Advocates can learn from the history of tobacco preemption11 to bring antipreemption activities to the forefront of their policy activity, scaling up a national effort to proactively prevent industry attempts to spread state preemption laws further.31 An essential lesson from state preemption in tobacco control is that, once preemption laws are enacted, they create a chilling effect that severely cripples local progress, and they are challenging to repeal. The repeal of state laws preempting local smoke-free air laws—one of only a few public health policy topics ever repealed across the country—took, on average, 12 years.11 State preemption for SSB taxes has already created a chilling effect by forcing localities to withdraw local SSB tax initiatives.29 Efforts to repeal preemption presented particular challenges in California, where health advocates have struggled to gather consensus on whether to repeal state preemption or overturn it with a statewide tax.32 Preventing and repealing state preemption provides crucial opportunities for public education, stimulating debate, and shifting social norms.31 For example, in 2019, the repeal of state preemption of local tobacco control in Colorado led to the launching of 40 local government tobacco regulation campaigns, including 9 tax proposals that passed with solid majorities in ballot initiatives.33 State preemption does away with these opportunities.
Limitations
This study’s strength is its use of an empirically validated conceptual framework for predicting tactics that are likely to be deployed by the SSB industry in pursuing state preemption. This is offset by limitations in the availability of public information to comprehensively identify preemption attempts that did not rise to the level of open public debate and the lack of research to identify the use of litigation to argue implied preemption. Additional research is needed to develop more comprehensive approaches for capturing the universe of state preemption attempts, including those that are not elevated to the public record. Another limitation is the absence of key informant interviews with policymakers and advocates; future research should include such interviews to better understand the SSB tax policy and preemption landscape.
Conclusions
Eight US states have experienced sustained debates over soda tax preemption, and the beverage industry has succeeded at suppressing local autonomy in half. State preemption has had the industry’s intended effect of chilling innovation at the local level: between 2015 and 2017, 7 local governments passed soda taxes, but none have since.
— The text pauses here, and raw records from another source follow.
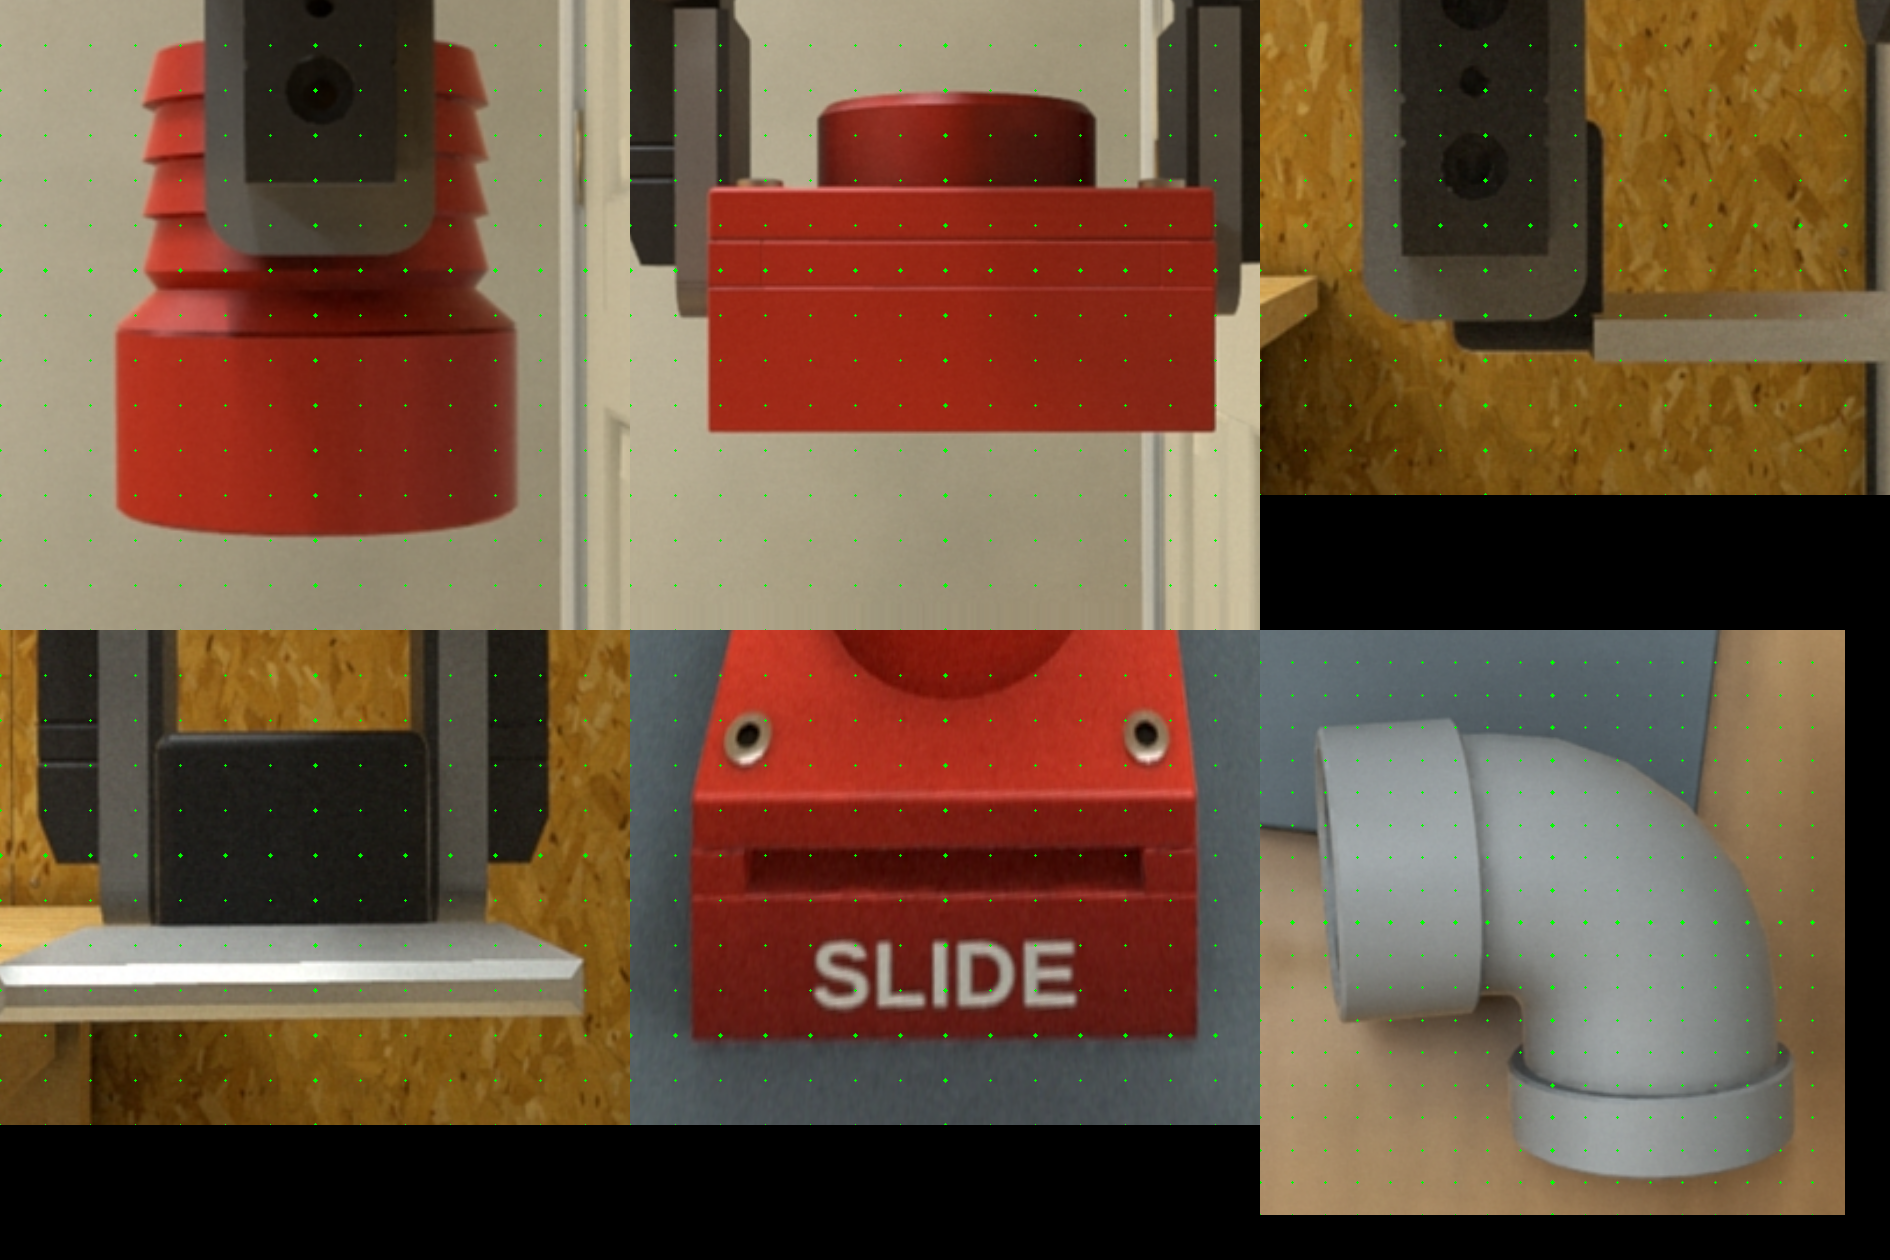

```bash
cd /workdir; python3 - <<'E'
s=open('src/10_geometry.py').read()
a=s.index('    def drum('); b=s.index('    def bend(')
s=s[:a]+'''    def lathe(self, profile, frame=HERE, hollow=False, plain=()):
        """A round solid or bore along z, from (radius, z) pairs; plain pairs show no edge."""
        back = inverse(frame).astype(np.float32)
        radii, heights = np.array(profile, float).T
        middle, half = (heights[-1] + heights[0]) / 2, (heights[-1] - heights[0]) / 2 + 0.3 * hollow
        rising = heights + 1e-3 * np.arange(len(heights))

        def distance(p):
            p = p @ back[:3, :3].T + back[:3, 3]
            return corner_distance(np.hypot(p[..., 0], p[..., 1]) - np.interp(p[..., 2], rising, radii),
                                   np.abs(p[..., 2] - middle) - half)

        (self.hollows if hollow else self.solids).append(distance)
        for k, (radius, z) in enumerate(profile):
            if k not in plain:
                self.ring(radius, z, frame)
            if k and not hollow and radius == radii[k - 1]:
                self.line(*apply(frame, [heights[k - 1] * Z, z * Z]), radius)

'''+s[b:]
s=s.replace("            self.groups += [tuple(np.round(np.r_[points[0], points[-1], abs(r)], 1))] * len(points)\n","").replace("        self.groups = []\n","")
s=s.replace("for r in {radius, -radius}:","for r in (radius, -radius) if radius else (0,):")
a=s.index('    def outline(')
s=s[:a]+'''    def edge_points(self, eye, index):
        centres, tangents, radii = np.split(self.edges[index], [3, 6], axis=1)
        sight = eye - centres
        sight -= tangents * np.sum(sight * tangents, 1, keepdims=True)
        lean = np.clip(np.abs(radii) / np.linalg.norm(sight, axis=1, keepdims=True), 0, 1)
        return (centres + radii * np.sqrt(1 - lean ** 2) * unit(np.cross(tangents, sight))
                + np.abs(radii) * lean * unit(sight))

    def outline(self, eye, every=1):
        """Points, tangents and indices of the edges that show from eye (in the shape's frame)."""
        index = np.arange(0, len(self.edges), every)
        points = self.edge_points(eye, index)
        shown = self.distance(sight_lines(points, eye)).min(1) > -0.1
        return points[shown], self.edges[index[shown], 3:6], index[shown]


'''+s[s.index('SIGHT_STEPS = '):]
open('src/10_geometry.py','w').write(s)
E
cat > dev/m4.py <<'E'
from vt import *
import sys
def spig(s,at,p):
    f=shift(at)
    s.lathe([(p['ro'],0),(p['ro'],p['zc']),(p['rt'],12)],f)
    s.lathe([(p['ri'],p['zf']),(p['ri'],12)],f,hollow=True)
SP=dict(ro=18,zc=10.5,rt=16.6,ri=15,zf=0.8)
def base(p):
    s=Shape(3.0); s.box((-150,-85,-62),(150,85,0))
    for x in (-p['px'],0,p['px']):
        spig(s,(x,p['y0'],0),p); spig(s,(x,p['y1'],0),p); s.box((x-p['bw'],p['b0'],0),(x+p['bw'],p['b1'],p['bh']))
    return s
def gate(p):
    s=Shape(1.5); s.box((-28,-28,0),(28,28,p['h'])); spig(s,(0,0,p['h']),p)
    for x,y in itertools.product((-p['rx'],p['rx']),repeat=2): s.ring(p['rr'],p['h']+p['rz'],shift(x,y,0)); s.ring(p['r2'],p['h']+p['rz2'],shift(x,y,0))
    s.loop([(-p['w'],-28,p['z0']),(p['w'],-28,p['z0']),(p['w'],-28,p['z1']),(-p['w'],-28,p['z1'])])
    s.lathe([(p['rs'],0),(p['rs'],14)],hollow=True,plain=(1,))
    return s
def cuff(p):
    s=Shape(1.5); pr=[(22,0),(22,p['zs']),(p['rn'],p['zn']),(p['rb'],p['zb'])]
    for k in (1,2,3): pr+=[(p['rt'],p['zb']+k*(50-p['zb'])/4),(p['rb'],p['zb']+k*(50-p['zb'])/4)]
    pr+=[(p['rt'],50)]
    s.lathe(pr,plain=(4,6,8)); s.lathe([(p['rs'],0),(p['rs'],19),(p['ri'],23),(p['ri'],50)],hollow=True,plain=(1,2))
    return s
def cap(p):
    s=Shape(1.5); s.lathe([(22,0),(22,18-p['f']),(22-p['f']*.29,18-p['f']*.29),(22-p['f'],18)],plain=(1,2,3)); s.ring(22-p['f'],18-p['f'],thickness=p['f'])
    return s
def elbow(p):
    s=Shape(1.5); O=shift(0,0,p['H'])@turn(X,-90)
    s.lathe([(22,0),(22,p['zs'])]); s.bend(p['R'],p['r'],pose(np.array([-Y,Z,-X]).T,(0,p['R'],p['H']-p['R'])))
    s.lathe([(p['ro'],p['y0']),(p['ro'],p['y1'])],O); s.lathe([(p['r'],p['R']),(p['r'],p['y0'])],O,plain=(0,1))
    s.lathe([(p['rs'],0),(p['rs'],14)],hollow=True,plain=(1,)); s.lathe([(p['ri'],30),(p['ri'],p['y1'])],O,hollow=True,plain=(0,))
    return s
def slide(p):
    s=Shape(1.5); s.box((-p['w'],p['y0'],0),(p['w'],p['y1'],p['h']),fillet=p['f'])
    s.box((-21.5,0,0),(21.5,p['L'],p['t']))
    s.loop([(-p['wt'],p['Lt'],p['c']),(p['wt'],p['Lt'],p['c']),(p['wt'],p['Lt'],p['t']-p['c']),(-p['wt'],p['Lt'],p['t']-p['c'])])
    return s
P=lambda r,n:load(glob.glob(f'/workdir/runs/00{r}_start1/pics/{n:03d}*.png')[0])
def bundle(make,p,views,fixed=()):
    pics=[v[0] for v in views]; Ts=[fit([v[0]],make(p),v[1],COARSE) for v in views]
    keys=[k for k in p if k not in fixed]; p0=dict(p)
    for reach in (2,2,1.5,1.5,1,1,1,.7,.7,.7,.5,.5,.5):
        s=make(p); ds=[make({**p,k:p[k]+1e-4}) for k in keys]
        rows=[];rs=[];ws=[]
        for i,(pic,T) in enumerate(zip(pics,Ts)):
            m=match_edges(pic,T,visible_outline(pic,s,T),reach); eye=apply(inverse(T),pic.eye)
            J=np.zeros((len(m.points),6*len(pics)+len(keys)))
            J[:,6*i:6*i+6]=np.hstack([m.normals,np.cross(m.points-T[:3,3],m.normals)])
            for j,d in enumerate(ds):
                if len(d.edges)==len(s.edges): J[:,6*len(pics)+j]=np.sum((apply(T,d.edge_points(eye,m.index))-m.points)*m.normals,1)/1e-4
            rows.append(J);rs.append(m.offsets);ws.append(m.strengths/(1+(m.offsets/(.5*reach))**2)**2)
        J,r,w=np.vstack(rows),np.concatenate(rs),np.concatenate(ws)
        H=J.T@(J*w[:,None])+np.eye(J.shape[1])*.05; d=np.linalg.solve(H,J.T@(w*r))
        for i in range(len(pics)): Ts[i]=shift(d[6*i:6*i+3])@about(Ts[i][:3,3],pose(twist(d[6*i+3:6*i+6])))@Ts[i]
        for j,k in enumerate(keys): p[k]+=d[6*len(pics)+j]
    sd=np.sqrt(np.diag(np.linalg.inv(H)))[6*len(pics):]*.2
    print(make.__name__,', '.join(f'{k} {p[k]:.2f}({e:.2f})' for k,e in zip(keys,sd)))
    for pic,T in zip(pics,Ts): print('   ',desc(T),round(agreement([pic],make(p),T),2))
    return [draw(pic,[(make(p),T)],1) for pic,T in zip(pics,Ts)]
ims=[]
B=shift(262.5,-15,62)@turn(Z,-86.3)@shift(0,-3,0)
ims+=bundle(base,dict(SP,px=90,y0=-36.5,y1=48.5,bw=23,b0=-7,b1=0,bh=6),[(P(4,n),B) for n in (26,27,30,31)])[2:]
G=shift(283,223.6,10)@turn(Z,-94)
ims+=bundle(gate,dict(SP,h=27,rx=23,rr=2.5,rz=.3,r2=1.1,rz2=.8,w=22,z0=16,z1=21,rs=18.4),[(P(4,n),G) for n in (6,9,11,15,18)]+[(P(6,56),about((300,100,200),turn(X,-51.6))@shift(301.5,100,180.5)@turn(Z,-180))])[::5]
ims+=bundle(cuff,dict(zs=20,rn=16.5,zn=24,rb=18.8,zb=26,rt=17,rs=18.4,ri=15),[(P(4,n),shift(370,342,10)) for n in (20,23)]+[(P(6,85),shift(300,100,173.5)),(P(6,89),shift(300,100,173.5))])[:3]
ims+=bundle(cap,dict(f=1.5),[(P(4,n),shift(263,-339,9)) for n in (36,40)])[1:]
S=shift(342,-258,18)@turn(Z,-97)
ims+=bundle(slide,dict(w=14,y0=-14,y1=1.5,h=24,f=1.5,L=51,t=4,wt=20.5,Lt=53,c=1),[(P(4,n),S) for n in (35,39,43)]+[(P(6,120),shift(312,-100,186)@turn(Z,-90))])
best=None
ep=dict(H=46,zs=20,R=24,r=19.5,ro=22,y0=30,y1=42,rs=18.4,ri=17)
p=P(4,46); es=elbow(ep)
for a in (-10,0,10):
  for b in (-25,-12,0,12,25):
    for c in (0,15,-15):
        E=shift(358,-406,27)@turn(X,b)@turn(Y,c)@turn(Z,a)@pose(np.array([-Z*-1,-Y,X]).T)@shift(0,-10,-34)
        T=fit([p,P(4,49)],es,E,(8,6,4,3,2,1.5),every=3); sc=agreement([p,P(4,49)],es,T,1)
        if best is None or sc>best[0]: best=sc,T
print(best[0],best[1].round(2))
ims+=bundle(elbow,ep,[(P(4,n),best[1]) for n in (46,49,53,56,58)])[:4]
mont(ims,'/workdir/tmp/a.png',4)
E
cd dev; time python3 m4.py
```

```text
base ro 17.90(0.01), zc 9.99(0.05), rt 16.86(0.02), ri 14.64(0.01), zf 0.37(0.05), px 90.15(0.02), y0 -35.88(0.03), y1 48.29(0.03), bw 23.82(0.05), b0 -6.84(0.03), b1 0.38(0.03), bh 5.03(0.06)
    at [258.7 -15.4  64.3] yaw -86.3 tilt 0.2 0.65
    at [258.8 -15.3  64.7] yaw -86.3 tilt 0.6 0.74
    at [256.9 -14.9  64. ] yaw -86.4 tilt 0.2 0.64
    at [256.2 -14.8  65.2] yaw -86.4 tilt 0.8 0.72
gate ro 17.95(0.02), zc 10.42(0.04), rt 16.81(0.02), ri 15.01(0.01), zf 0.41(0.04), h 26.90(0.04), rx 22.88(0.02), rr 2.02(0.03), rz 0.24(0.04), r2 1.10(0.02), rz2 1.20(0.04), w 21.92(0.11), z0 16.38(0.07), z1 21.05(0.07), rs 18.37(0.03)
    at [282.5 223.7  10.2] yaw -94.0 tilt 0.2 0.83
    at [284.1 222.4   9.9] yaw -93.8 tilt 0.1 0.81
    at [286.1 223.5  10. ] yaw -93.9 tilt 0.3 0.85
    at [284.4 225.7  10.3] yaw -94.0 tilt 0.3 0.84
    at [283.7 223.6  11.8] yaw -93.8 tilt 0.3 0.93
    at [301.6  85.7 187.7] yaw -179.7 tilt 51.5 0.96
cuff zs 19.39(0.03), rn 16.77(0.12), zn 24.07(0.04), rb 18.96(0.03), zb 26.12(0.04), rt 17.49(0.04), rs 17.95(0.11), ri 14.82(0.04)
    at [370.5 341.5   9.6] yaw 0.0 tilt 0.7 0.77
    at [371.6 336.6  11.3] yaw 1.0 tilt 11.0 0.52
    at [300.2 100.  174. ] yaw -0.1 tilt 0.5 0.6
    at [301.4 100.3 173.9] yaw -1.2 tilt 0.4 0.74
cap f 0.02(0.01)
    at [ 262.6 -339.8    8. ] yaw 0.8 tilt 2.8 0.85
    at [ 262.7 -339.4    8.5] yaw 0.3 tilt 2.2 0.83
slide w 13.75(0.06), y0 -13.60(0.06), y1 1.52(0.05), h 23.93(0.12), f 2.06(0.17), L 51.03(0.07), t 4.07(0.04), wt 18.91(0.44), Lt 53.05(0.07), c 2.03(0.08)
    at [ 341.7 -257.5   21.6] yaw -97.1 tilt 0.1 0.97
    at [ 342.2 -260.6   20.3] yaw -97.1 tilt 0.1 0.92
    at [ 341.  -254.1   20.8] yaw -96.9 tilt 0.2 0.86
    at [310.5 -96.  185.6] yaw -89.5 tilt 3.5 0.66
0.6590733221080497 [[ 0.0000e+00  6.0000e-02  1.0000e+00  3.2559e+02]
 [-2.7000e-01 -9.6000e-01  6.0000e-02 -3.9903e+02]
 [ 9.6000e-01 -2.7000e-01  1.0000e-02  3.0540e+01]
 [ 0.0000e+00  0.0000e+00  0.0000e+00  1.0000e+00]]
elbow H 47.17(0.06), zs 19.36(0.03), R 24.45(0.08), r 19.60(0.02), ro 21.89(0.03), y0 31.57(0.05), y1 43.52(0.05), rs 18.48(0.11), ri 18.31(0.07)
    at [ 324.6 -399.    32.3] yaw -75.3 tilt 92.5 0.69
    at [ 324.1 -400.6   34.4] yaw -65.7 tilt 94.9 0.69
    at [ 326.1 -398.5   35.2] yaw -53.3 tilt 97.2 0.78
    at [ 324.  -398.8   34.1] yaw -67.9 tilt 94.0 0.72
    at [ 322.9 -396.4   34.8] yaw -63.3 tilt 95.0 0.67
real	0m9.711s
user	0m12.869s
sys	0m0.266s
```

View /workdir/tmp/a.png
While the beverage industry’s use of state preemption to halt diffusion in local soda taxes is limited so far, the beverage industry uses time-tested strategies cultivated by the tobacco industry. Public health opposition to SSB tax preemption is nascent but generally uses tactics that mirror those successfully pioneered by tobacco control advocates. Findings from this research point to the need for a robust national network of advocates, supported by national panels of legal experts, that can shift from a reactive to a proactive approach that halts the spread of preemption and begins the task of overturning existing statutes.
ACKNOWLEDGMENTS
This work was supported by the University of Nevada, Reno; the University of California, San Francisco; and New York University.
Note. None of the universities played a role in the conduct of the research or the preparation of this article.
CONFLICTS OF INTEREST
None of the authors have any conflicts of interest to report related to this study.
HUMAN PARTICIPANT PROTECTION
This study did not require institutional board review, as it did not involve human participants.